Modulation of charge transfer exciton dynamics in organic semiconductors using different structural arrangements

In devices based on organic semiconductors, aggregation and inter-molecular interactions play a key role in affecting the photo-physical and dynamical carrier properties of the material, potentially becoming a limiting factor to achieving high efficiency. As a consequence, a detailed understanding of the interplay between the film molecular structure and the material properties is essential to properly design devices with optimized performance. Here we demonstrate how different molecular structural arrangements modulate the charge transfer (CT) dynamics in cobalt phthalocyanine (CoPc) thin films. By transient absorption spectroscopy and time-resolved photoemission spectroscopy, we study the influence of different CoPc structures on the dynamical electronic properties, the CoPc intra and intermolecular de-excitation pathways up to 7 ns. We rationalize the ultrafast formation of triplet states in the CoPc through an electron exchange process between the single-occupied Co3dz2 orbital and p orbitals of the macrocycle, which obviate for an energetically unfavourable spin-flip.
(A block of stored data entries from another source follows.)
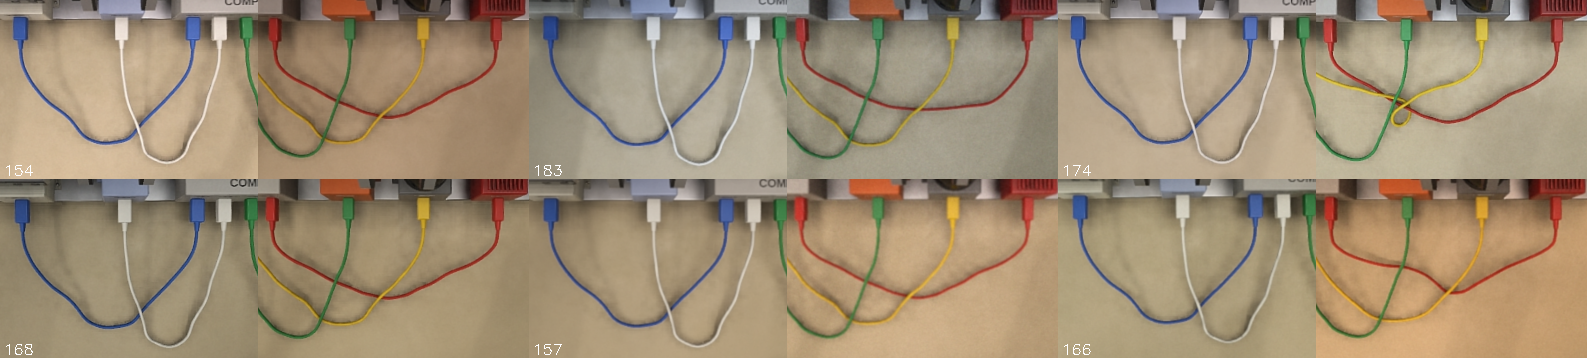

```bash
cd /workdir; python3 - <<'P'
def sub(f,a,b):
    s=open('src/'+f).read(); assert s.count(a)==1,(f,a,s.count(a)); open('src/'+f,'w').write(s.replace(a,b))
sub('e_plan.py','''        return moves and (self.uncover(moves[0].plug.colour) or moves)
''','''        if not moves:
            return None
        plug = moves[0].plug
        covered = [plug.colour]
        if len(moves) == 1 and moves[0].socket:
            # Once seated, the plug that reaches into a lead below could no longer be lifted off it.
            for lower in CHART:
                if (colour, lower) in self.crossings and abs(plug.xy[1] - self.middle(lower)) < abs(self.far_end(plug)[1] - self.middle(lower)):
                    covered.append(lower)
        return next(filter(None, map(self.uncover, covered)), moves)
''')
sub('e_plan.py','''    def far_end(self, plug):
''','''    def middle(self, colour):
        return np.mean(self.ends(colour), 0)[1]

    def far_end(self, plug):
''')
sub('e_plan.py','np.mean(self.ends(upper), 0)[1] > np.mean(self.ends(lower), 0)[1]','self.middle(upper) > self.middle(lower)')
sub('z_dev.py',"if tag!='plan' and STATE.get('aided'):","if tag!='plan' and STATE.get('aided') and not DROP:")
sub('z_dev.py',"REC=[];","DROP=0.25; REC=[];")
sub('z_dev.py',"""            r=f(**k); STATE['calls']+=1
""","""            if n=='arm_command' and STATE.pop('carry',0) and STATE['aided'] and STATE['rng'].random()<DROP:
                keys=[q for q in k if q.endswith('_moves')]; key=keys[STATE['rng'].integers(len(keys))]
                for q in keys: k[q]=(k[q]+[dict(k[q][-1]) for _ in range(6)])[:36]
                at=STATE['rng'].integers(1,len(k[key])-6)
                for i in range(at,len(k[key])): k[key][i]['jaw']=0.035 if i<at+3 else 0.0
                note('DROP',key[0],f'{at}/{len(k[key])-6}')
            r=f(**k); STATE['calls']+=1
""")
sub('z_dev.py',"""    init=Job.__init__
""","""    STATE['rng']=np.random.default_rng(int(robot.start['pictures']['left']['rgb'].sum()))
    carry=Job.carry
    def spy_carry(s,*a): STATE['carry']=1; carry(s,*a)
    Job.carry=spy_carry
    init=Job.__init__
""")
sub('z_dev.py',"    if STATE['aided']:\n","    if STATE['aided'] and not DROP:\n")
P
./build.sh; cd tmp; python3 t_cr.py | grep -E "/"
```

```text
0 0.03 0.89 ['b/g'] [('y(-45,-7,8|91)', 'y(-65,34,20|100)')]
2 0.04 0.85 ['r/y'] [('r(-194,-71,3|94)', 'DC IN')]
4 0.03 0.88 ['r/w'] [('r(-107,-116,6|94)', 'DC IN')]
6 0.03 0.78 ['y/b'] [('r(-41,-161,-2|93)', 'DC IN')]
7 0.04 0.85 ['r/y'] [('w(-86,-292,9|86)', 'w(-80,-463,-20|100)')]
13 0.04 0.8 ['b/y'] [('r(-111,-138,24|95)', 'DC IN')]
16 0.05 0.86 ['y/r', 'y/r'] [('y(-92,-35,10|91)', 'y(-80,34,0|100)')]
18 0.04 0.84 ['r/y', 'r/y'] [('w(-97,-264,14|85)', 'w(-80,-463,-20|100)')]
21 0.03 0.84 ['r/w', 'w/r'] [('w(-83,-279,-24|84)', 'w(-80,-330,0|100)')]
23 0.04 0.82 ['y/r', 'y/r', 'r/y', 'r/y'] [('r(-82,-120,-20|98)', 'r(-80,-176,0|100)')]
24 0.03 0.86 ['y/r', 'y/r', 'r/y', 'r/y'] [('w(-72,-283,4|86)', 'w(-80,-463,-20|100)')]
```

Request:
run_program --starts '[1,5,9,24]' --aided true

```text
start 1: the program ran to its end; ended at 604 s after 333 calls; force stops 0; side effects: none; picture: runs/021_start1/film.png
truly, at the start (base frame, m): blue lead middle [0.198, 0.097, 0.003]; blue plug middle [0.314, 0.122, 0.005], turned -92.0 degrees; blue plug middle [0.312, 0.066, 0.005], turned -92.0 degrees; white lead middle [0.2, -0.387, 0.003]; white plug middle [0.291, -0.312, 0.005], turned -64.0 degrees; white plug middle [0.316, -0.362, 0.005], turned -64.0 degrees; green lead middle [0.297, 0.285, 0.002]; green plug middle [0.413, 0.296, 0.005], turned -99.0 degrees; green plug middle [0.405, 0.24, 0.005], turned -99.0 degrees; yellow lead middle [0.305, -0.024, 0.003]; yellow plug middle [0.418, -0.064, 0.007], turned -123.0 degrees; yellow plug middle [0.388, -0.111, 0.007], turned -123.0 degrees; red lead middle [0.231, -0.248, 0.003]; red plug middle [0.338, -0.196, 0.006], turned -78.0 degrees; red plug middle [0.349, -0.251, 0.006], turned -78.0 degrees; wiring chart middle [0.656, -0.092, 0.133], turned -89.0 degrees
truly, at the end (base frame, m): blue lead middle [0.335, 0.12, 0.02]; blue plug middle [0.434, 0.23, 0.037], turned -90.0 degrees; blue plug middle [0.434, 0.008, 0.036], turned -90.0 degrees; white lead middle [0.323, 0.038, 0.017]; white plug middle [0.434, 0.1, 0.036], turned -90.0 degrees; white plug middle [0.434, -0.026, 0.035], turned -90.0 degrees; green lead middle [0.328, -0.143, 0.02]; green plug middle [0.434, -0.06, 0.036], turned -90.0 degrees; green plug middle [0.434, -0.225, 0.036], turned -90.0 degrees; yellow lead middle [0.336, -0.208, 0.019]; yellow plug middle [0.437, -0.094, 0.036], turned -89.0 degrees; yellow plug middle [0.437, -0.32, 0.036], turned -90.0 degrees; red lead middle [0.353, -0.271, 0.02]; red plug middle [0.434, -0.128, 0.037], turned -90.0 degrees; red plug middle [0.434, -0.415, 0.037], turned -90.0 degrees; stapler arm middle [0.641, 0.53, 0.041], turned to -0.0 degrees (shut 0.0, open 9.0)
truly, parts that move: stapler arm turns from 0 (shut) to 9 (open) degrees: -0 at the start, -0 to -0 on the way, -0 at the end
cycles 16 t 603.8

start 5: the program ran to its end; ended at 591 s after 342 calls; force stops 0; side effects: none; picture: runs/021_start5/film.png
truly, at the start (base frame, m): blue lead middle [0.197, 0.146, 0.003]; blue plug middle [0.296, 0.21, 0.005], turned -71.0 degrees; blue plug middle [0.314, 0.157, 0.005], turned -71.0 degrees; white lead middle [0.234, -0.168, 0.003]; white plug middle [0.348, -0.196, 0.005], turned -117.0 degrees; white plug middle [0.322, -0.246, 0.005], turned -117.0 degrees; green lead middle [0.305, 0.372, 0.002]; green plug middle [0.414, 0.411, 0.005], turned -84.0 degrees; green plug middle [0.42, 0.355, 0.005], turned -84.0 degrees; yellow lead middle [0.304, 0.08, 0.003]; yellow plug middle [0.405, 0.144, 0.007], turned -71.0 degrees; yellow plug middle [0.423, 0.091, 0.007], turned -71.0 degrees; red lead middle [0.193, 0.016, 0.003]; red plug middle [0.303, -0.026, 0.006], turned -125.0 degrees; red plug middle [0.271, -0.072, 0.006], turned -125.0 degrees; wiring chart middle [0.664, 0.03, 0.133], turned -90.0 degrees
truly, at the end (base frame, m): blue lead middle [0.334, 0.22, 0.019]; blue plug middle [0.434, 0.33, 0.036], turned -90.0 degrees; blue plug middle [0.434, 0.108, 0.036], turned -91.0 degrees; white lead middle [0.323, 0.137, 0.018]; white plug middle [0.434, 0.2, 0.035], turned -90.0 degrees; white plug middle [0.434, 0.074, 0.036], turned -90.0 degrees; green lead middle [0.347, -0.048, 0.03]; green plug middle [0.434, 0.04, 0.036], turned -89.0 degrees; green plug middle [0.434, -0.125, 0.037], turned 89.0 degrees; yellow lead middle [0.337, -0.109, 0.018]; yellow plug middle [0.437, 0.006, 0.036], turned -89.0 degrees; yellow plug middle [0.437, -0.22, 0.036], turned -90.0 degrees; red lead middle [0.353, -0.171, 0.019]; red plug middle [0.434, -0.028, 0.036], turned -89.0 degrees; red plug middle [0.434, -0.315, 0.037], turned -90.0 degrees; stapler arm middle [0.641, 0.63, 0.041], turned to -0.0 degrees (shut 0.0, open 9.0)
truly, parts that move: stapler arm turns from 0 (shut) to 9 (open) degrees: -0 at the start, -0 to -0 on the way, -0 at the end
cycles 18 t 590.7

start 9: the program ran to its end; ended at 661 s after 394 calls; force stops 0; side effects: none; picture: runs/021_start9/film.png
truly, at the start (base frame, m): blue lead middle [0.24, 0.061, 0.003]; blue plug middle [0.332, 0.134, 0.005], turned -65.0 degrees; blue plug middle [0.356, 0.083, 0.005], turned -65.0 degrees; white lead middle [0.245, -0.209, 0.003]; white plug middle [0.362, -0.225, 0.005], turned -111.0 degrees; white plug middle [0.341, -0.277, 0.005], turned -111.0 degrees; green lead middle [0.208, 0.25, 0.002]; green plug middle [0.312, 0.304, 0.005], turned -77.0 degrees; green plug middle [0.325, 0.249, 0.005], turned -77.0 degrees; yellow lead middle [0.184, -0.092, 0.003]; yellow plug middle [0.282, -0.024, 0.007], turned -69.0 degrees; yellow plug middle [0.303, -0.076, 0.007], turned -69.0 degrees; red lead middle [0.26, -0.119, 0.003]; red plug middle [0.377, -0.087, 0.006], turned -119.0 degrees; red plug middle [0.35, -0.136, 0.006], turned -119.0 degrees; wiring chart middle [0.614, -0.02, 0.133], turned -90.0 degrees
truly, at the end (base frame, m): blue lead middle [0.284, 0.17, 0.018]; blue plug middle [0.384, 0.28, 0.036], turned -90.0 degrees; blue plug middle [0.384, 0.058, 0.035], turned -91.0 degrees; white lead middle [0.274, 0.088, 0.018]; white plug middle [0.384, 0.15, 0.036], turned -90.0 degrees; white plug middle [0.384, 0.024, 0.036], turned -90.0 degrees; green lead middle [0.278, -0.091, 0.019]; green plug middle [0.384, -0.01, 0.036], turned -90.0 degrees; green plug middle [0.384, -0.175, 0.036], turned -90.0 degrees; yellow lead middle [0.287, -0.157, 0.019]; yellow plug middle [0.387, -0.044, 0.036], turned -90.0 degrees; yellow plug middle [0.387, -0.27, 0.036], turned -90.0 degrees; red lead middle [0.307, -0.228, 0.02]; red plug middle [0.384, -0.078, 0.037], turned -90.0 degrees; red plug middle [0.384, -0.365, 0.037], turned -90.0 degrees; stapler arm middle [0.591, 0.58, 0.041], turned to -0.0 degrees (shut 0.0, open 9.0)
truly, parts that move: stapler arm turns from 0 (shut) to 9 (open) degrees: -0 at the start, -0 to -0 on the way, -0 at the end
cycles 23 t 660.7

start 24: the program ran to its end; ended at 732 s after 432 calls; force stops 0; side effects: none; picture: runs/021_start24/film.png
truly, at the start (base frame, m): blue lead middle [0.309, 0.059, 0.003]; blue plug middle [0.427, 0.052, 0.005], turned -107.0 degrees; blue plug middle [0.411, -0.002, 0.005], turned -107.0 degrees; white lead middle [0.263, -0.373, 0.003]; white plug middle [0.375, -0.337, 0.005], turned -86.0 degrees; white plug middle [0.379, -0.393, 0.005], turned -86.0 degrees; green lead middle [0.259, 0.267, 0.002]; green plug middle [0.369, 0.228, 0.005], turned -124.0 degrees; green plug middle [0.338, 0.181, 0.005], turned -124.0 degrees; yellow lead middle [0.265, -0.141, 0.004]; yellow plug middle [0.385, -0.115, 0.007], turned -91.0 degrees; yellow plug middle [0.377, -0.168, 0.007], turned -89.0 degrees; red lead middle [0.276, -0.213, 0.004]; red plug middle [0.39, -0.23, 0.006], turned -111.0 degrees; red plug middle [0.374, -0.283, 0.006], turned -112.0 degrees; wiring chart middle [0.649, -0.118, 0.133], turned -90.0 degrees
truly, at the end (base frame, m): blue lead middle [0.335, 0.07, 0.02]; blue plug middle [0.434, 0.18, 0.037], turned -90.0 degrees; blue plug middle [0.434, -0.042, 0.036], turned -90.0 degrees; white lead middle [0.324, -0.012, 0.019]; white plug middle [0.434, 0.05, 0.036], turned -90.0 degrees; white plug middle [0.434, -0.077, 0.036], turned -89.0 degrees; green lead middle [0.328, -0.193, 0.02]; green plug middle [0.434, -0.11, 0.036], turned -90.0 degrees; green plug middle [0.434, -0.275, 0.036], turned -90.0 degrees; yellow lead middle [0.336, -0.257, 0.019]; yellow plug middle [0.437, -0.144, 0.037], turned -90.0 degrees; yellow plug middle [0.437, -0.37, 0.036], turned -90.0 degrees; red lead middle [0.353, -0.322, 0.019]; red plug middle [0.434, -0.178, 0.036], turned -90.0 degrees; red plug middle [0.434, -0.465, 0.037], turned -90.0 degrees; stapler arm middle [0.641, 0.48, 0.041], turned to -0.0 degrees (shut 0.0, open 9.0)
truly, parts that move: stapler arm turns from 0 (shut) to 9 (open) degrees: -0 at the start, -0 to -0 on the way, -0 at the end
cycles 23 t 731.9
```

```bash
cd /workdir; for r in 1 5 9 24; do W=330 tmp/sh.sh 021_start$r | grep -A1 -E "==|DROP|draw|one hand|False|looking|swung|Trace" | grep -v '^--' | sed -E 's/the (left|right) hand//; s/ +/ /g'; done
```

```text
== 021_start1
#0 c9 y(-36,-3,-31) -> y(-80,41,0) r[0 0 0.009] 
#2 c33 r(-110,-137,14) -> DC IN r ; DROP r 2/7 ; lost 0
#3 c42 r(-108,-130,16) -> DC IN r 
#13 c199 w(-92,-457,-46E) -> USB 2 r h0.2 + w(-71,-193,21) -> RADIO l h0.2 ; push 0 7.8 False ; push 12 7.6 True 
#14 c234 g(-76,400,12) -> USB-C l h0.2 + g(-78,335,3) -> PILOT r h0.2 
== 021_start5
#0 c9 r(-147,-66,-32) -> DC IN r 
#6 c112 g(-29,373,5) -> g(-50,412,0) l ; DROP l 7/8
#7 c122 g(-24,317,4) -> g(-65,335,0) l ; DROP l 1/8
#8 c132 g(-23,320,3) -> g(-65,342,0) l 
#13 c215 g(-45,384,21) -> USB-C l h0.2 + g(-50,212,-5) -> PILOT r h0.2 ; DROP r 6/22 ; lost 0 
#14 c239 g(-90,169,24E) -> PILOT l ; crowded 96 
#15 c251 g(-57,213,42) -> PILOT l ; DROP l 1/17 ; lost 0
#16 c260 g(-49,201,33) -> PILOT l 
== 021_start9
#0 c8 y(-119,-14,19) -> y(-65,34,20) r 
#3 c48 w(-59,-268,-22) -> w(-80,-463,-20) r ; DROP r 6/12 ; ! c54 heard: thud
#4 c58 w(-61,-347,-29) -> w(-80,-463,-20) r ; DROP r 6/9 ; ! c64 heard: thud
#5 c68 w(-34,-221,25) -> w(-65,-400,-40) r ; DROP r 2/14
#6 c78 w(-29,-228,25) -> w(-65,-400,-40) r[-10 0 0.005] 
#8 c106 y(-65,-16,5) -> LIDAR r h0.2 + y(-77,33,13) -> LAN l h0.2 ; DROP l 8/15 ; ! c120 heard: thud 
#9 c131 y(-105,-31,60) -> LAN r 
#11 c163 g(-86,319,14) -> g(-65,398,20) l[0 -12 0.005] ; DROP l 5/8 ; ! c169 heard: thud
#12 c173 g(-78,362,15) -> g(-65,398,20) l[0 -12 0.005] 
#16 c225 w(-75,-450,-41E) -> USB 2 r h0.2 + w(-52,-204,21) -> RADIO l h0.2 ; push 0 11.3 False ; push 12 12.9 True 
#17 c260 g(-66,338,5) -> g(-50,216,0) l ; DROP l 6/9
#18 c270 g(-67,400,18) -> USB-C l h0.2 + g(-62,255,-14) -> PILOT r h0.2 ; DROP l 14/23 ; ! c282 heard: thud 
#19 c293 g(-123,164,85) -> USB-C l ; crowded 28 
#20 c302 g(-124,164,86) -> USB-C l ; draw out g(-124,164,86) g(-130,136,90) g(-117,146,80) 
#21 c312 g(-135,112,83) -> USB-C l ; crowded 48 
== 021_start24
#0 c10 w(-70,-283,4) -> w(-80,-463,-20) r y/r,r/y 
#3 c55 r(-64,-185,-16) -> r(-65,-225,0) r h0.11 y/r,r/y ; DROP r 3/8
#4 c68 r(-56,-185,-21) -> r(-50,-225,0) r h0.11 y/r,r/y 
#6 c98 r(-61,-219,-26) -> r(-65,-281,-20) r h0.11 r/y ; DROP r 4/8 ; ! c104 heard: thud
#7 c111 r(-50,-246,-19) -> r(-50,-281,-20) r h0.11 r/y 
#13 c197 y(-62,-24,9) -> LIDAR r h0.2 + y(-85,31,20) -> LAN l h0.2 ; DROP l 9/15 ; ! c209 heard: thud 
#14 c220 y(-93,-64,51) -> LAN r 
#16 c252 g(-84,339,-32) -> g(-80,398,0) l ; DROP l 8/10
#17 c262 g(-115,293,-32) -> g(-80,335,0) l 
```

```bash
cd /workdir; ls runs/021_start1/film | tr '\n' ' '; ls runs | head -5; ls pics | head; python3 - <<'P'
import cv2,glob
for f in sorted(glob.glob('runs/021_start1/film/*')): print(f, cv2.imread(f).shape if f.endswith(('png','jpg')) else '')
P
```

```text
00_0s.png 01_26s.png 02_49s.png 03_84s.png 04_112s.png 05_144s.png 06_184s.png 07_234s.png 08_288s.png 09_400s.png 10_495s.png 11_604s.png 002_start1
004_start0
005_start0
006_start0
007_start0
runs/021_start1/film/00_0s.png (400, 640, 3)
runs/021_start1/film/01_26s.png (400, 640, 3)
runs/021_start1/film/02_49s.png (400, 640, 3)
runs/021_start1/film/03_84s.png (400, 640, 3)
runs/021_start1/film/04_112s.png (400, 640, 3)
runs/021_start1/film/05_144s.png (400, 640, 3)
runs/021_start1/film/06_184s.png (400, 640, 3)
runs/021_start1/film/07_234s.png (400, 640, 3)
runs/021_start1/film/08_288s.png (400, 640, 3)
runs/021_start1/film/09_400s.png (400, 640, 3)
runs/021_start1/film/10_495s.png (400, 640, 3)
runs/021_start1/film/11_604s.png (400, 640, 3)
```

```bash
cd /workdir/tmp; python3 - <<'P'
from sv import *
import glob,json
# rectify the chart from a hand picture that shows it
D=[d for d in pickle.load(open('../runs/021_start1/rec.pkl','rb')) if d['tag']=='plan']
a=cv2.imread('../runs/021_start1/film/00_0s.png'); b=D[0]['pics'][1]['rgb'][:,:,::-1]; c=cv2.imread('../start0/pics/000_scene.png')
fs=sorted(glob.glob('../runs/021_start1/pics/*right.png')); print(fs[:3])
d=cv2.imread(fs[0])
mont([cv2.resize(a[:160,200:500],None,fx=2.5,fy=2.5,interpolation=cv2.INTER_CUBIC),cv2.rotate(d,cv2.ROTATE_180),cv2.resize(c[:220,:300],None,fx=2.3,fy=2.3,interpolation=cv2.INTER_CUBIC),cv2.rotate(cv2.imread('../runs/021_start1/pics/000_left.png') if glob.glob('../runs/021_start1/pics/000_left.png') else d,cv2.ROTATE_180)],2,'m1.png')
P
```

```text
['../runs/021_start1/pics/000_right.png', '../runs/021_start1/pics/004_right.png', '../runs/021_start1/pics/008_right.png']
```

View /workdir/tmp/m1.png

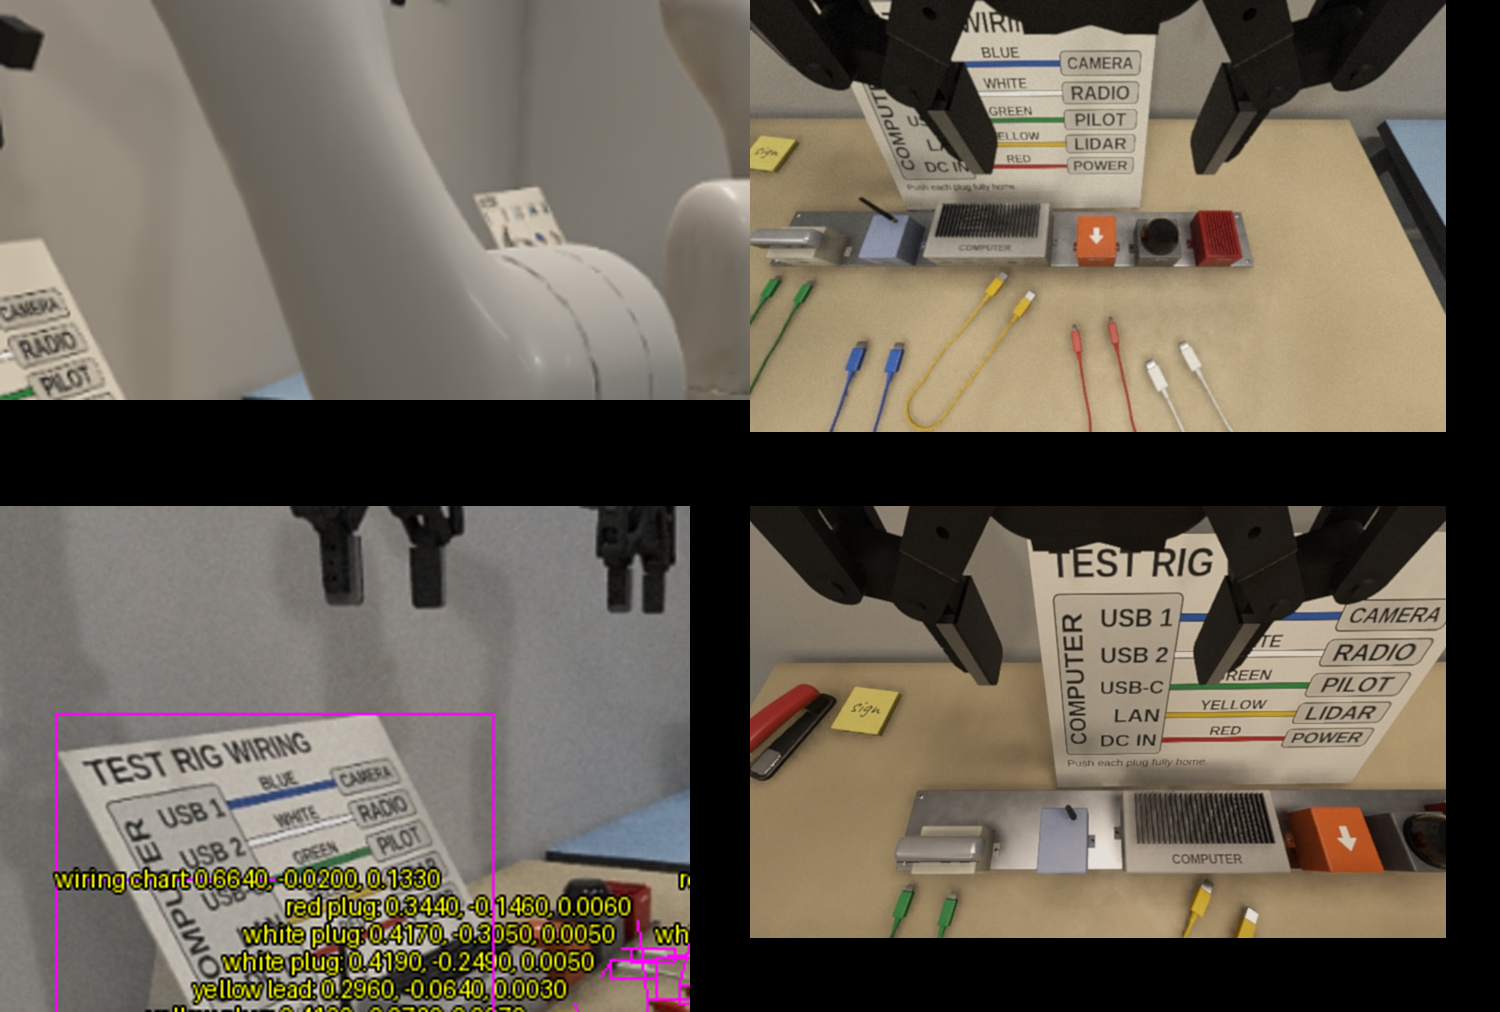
We found enhanced CT exciton lifetime in the case of the herringbone structure with respect to the brickwork one, possibly explainable by a more efficient CT exciton delocalization along the stacking axis.

Automated summary

In devices based on organic semiconductors, the aggregation and inter-molecular interactions significantly affect the photo-physical and dynamical carrier properties. Understanding the interplay between the molecular structure and material properties is crucial for designing devices with optimized performance. This study investigates how different molecular structural arrangements modulate the charge transfer dynamics in cobalt phthalocyanine thin films.